PROFESSIONAL QUALITIES

Wrenn (1962) says “the counsellor must be professionally educated and not merely “trained”. Like the minister or physician or any other educated professional, he must learn specialised procedures and be responsible for their application in the light of a broad knowledge of his field”.

The counsellor profession in Zambia today is still grappling with some of the teething problems expected of a new profession, one of which is legislating on the academic qualification which a counselor should hold. For now, people with the Bachelor’s Degree in Guidance and Counselling, practice in the school. The third set are the stop-gap counselors usually called the Teacher-counsellors. In fact, the counselling profession in Zambia is one in which “dead woods” from other fields infiltrate.

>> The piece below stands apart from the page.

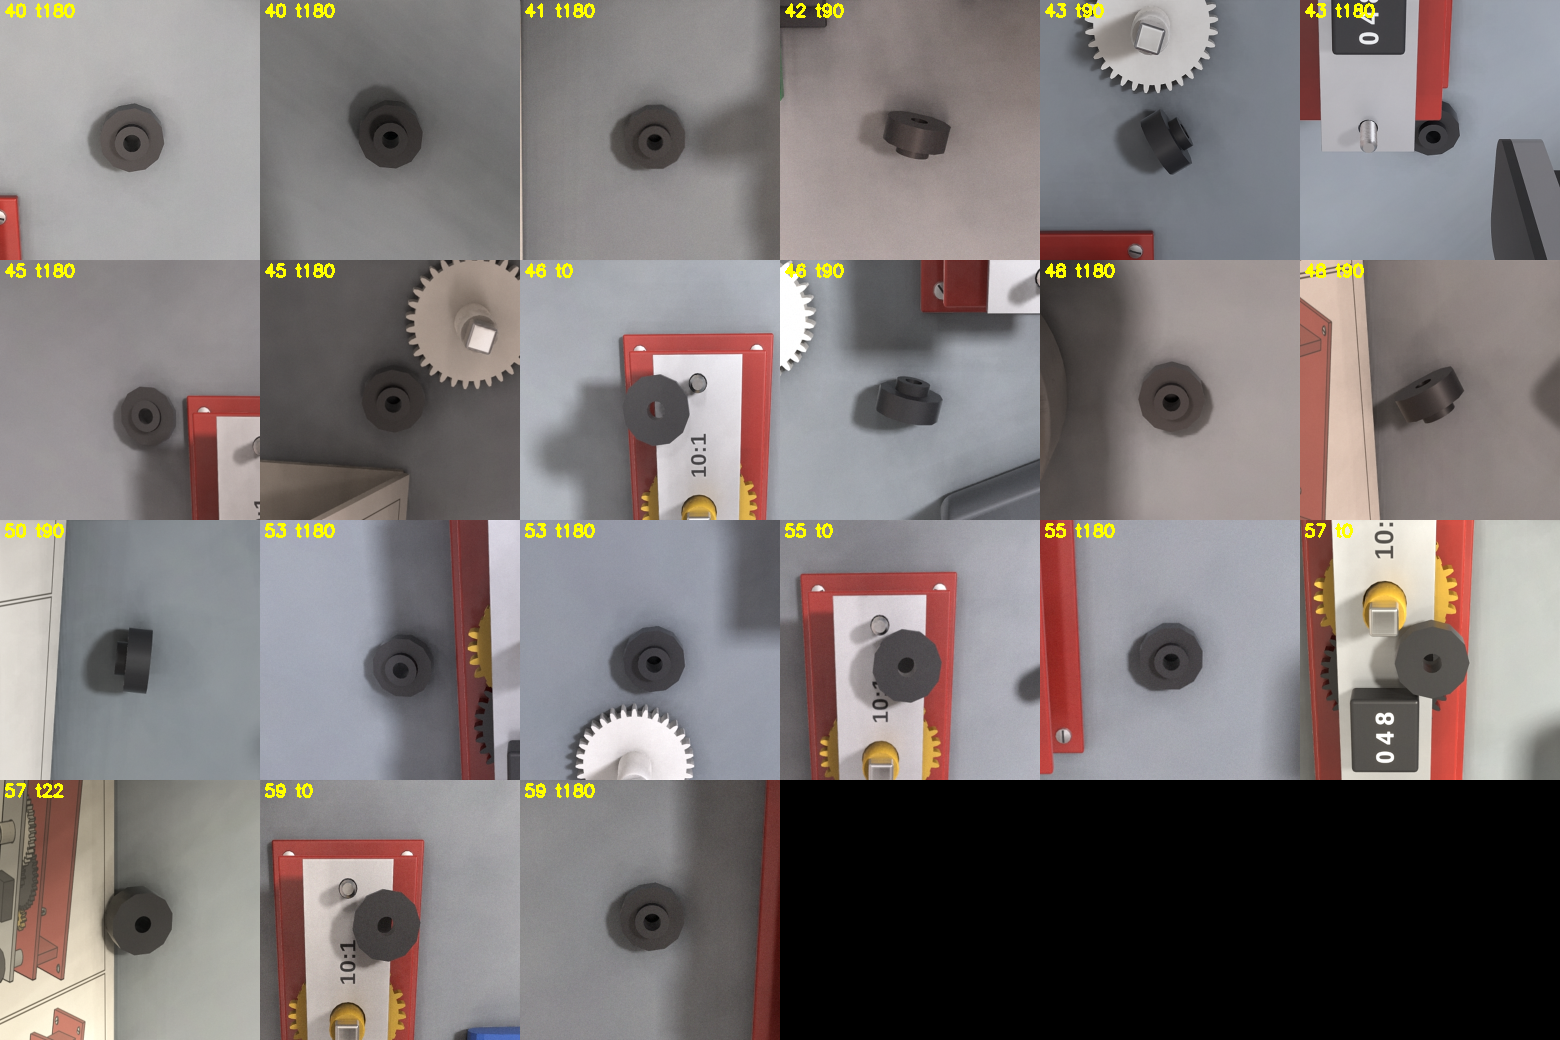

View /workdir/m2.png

In addition to academic requirement of a Master’s Degree, the counselling profession recognizes that as a social being, and can only be understood from different and varied compartments of life. In recognition of this, counsellor educators insist that the counsellor should be an “Encyclopaedia”. In other words, he should be very knowledgeable in a wide range if disciplines, some of which are:-

(i) Psychology– This will help the counsellor to understand, predict and control human behaviour. Thus, a study of psychology exposes the counsellor to principles of child-development including intellectual as well as socio-emotional development. It will also expose him to the dynamics of personality.

(ii) Appraisal Methods– This helps he counsellor in the construction of tests which he uses in appraising his clients’ interests, abilities and other potentials

(iii) Counselling Theory– This exposes him to various theoretical position so as to be able to adapt them to suit his individual clients.

(iv) Vocational Development Theory – These expose the counsellor to the vocational growth processes of his clients.

(v) Supervised Practicum– This relates all the theories learnt in the classroom setting to the practical realities of students problems.

Other Counsellor Characteristics

Others include ethical and professional responsibilities, occupational information, behaviour modification techniques, group process and a host of others.

Counsellor Characteristics
Other Counsellor Characteristics

Another professional quality which the counsellor has to possess is that he should be able to keep information regarding the clients ’ problem confidential. Thus, when clients come to the counselling situation they disclose information especially their social-personal information at times, Willy nilly. As part of the ethical requirements, the counsellor is under obligation not to disclose such information to an unauthorised person unless professional colleagues such as the psychologists, the psychiatrists and the medical doctors who might need the information for the good and growth of the client. The counsellor can also reveal information divulged to them if the client permits them to.